At the same time, a senior Esterline executive manages relationships with smaller firms that also seem like promising candidates, talking with them at air shows and trade events. It usually takes several years, perhaps as much as a decade, before Esterline feels the time is right to offer to buy the smaller company.
Often, the marriage occurs because the target company’s founder feels that he or she has reached a plateau and needs the money and infrastructure of a well-financed parent company to move forward. And Esterline has plenty of cash for growth—some $331 million of it on hand for the fiscal 2011 first quarter that ended January 28. During the period, company earnings rose 10 times faster than revenues, up a stunning 130 percent to nearly $30 million on a 10.6 percent sales increase.
Lawrence seems to relish the role of CEO of a company that is lean, profitable and making waves in the industry. But he certainly does not seem all business.
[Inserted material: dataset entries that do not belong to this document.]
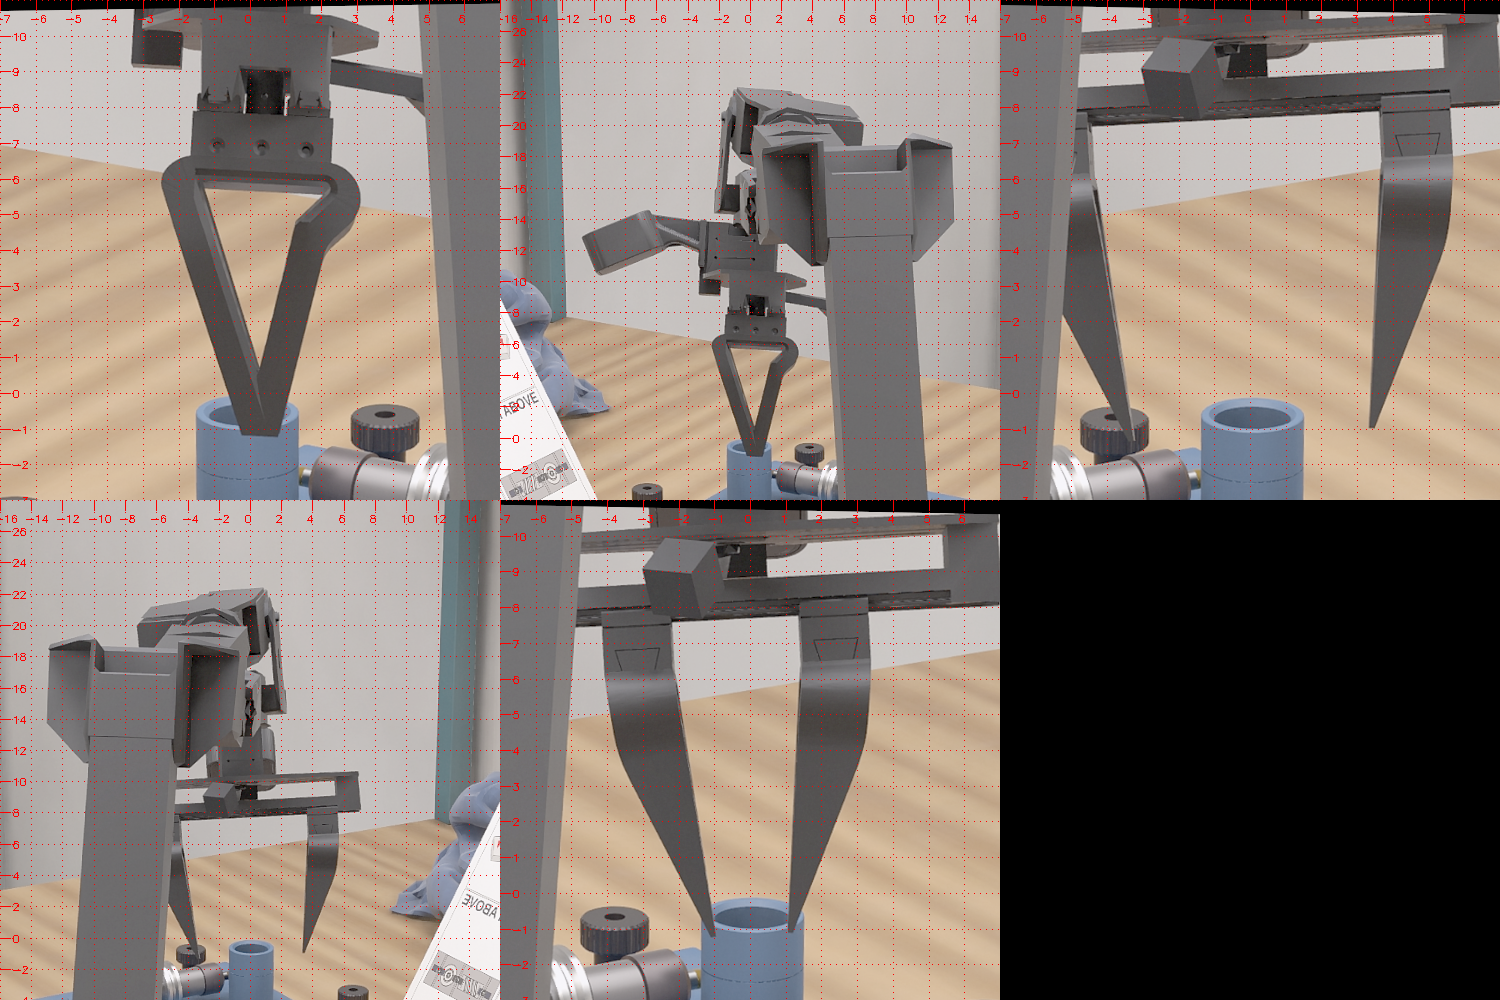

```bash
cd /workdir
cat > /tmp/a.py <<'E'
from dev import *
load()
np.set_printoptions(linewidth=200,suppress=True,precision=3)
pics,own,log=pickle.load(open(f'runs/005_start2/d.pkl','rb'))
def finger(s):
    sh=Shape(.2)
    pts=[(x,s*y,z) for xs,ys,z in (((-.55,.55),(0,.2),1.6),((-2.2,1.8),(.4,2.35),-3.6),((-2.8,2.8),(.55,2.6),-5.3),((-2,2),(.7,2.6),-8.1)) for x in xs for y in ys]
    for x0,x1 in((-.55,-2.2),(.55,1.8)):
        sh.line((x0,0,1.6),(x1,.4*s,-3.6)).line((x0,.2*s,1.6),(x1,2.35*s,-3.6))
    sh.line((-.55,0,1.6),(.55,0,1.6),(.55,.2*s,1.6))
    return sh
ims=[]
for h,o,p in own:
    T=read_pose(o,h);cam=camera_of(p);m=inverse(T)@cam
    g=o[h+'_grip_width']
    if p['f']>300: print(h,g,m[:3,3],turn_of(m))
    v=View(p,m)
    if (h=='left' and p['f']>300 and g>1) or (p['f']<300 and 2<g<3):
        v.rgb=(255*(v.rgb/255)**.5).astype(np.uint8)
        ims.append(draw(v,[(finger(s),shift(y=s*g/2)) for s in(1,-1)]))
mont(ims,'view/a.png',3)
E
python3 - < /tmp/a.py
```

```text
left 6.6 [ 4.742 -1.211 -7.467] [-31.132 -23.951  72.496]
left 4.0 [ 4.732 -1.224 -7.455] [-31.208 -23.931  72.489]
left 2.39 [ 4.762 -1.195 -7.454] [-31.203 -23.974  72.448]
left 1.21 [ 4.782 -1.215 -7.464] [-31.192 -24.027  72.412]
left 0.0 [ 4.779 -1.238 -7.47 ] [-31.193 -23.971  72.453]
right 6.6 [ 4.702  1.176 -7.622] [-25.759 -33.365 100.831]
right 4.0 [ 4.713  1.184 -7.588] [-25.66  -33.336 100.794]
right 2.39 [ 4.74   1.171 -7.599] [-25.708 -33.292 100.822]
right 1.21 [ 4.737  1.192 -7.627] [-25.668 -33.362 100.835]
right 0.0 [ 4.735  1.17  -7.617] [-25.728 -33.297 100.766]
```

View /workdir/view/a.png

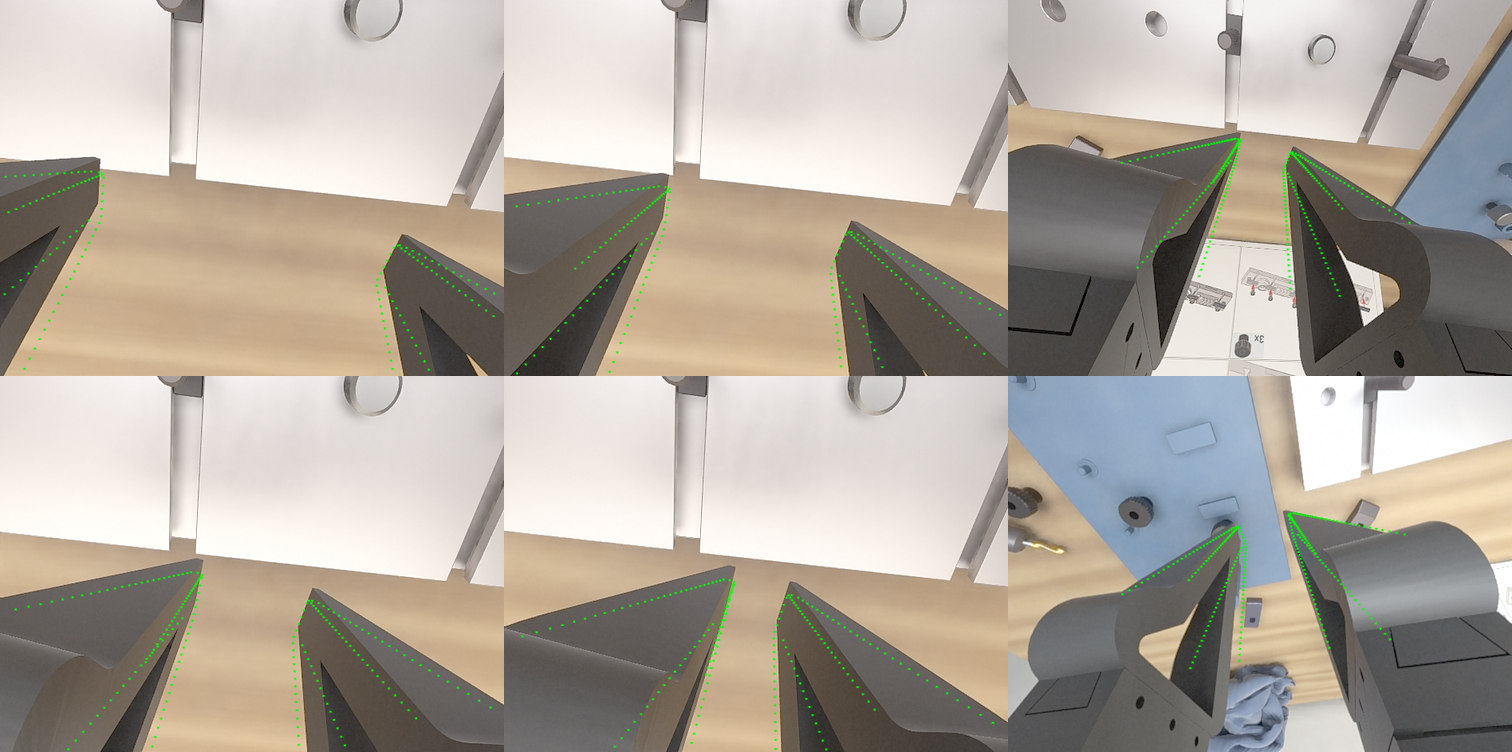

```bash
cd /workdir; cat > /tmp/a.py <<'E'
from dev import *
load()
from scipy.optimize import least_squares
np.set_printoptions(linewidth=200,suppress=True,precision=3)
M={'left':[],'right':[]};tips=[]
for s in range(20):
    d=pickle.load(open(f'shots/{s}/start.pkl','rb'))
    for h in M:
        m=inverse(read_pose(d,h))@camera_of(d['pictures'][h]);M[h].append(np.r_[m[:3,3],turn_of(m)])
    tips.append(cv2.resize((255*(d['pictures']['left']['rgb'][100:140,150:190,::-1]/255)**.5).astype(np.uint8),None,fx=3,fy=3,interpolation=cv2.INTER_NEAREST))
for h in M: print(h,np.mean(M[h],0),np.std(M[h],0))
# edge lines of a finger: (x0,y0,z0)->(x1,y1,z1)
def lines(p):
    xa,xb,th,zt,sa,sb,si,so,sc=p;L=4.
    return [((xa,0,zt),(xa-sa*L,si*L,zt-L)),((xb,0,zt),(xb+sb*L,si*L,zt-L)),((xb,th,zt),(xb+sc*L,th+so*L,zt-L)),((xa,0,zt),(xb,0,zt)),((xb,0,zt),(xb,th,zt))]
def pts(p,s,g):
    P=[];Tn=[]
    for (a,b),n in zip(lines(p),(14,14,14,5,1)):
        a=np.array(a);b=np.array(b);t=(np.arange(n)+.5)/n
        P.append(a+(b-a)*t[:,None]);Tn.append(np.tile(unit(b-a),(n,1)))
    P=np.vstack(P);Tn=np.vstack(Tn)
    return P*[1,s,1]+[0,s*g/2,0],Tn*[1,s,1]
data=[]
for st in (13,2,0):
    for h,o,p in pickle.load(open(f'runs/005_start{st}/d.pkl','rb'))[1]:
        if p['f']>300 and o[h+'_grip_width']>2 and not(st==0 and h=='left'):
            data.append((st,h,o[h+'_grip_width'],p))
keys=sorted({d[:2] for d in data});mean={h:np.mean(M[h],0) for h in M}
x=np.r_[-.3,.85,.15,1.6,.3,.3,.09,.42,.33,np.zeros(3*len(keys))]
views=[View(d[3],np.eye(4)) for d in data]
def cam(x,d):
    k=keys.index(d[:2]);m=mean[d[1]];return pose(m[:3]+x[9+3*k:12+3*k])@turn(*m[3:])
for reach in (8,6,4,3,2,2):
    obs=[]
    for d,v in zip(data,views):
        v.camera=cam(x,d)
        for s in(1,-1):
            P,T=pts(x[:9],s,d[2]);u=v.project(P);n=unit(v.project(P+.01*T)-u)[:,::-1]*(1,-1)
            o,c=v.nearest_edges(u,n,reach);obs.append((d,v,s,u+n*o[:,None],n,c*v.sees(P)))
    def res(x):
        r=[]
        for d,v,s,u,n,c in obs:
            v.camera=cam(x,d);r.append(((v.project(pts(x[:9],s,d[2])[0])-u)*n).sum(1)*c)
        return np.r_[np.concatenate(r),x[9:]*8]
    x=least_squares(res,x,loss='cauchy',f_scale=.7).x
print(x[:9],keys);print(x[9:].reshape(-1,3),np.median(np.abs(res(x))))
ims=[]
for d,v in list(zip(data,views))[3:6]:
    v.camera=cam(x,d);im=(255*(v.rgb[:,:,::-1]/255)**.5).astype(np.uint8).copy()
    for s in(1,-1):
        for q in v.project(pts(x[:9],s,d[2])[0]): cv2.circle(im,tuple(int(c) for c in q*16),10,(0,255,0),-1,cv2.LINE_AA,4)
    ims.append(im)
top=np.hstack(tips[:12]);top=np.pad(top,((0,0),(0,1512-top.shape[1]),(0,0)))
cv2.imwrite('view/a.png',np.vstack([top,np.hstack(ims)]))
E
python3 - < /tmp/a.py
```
He can shift effortlessly from talking about defense electronics sales and industry trends to how important it is in life to have fun—witness his outlook on skiing.
Then again, it was a thirst for excitement that led him to the aerospace industry in the first place. He recalls trudging across a snow-covered Pennsylvania campus one day and having an epiphany. The hit 1960s Mamas and the Papas song “California Dreamin’” played in his head. He recalls deciding right then to move to the West Coast. He later relocated to Newport Beach, a coastal community in Southern California where he played beach volleyball—that is, when he was not up in the mountains skiing.
“I try to stay active,” he says. “As many weekends as possible I play golf or go skiing, depending on the season. I think it’s important for CEOs to maintain a healthy work-life balance.”